THE STRUCTURAL GEOMETRY AND DEVELOPMENT OF THE CENTRAL AND EASTERN PART OF THE PENNSYLVANIA SALIENT
From the foreland to the hinterland, the major structures include: 1) The Nittany anticline, which has a fault-propagation-style fold geometry and highly-faulted, steep to overturned frontal limb. It is underlain by up to 2 additional thrust horses. 2) The Juniata culmination, which is interpreted to either be a series of imbricate C-O thrust horses or a flat-on-flat structure, where a single >30 km long faulted and folded C-O thrust sheet overlies an imbricated C-O thrust section. Both interpretations accurately fit the available data and have similar retrodefomed lengths. 3) The regionally continuous (>160 km) Jacks Mt. – Berwick anticline C-O thrust structure. 4) The Shade-Blue-Backlog anticlinorium which is a series of detachment folds above a C-O thrust structure. 5) A series of independent C-O thrust anticlines to the east, that merge into an anticlinorium structure in the central part of the salient.

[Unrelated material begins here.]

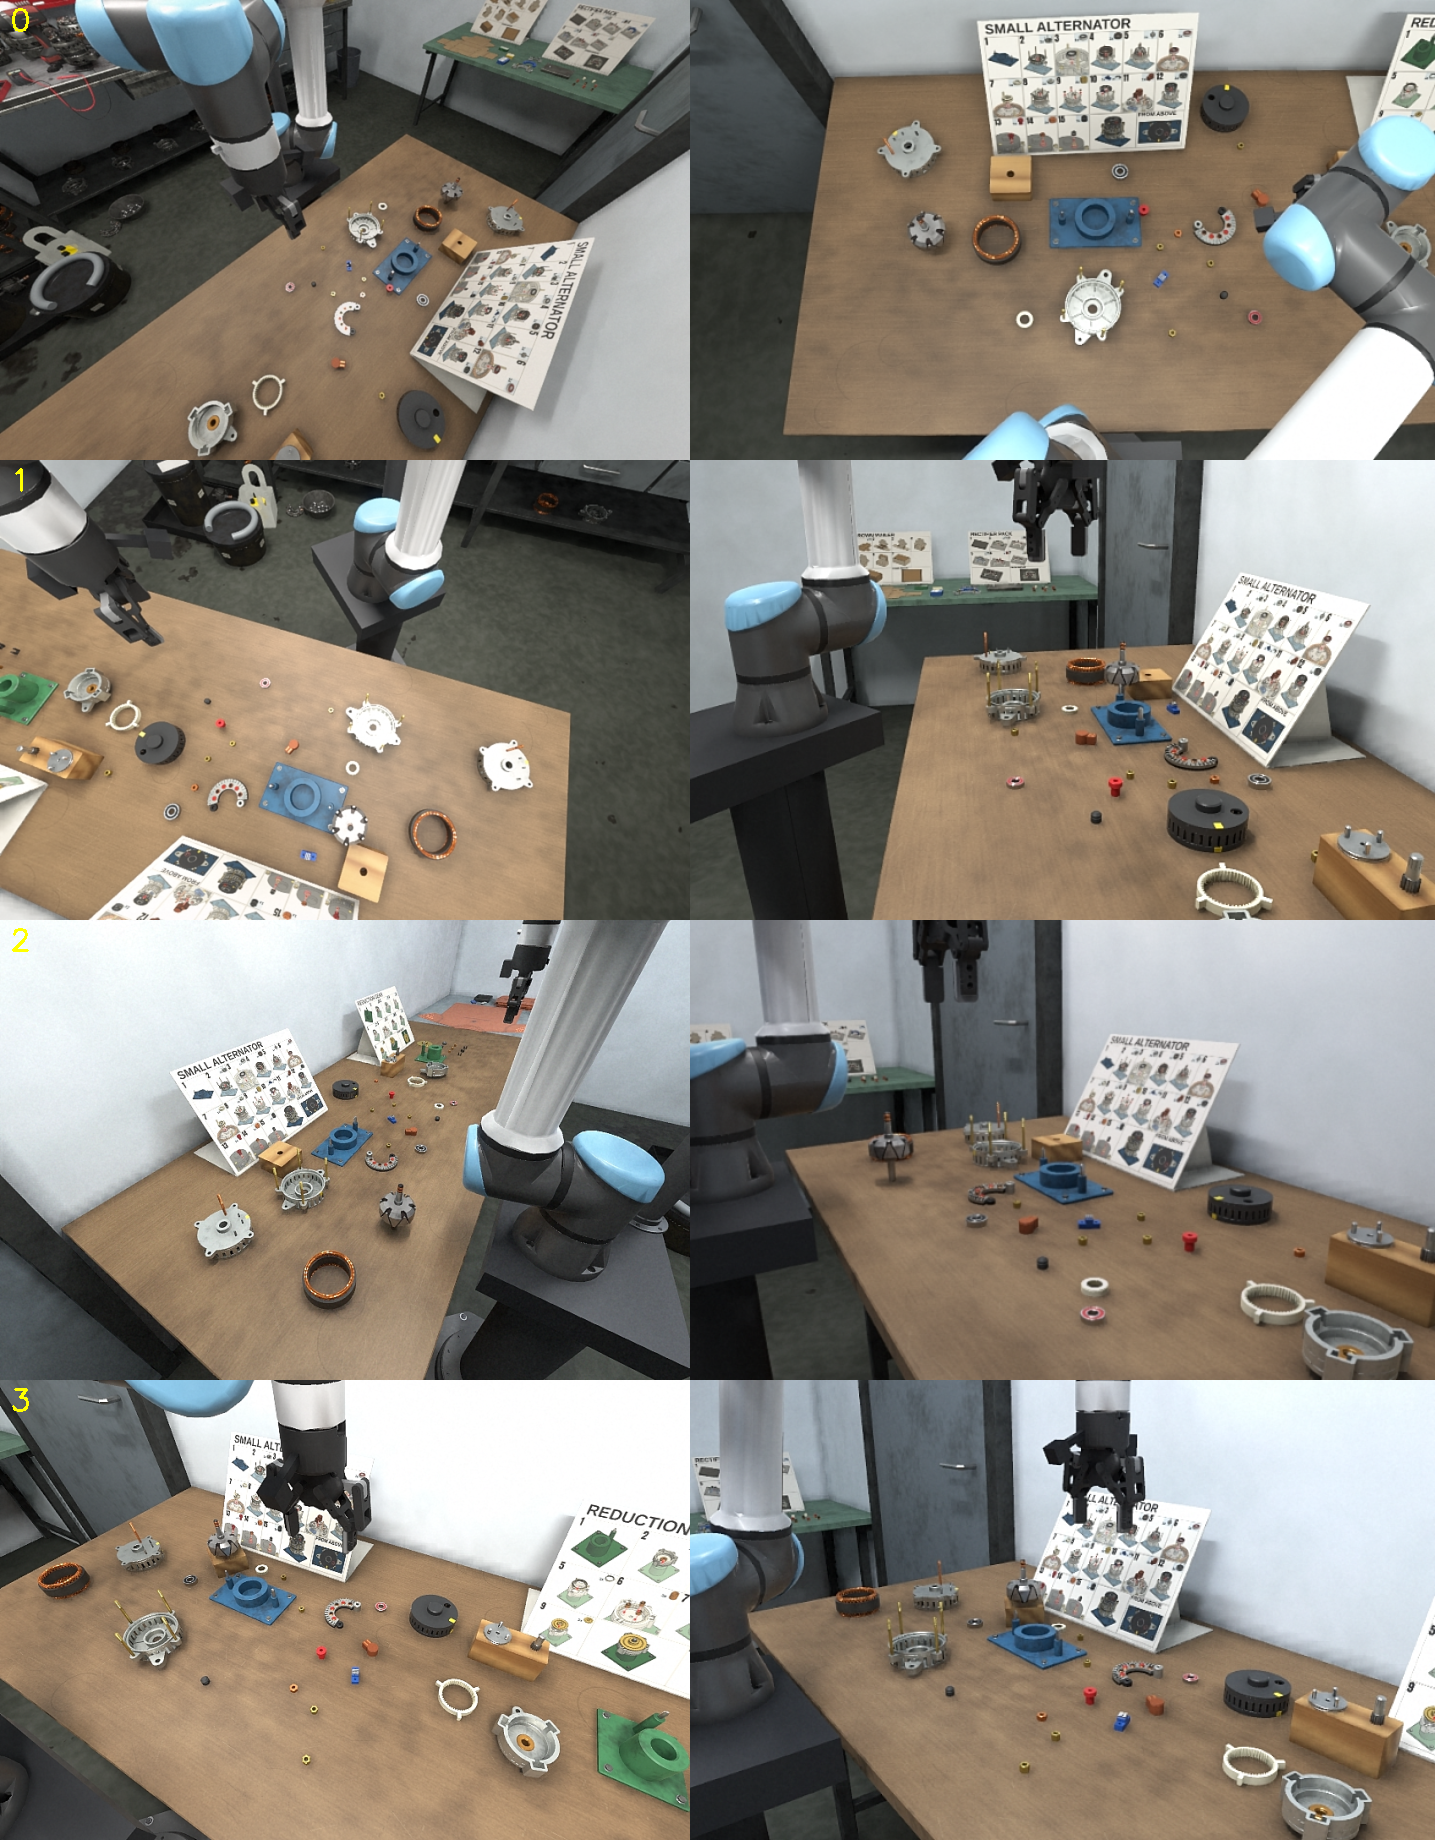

Because the initial cross sections were constructed perpendicular to strike, they converge upon retrodeformation. In order to correct for this, fold segments between the section lines were required to maintain their original length as the sections were pulled back. This resulted in a restoration path that curves 25°-30° to the east. The fault underlying the presently curved Jacks Mt. – Berwick anticline structure, as well as those structures toward the hinterland, restore to a nearly straight fault traces oriented 045°-050°. The Nittany anticline thrust has a general bow shape, whereas the Juniata culmination contains four faults with an en-echelon pattern. Upon restoring the cross sections, there is an increase in the amount of shortening in the C-O section from the eastern part of the salient (~22%) to the central part (~52%). The relatively straight restored faults require a rigid indenter colliding from the southeast to impose the curvature to the salient.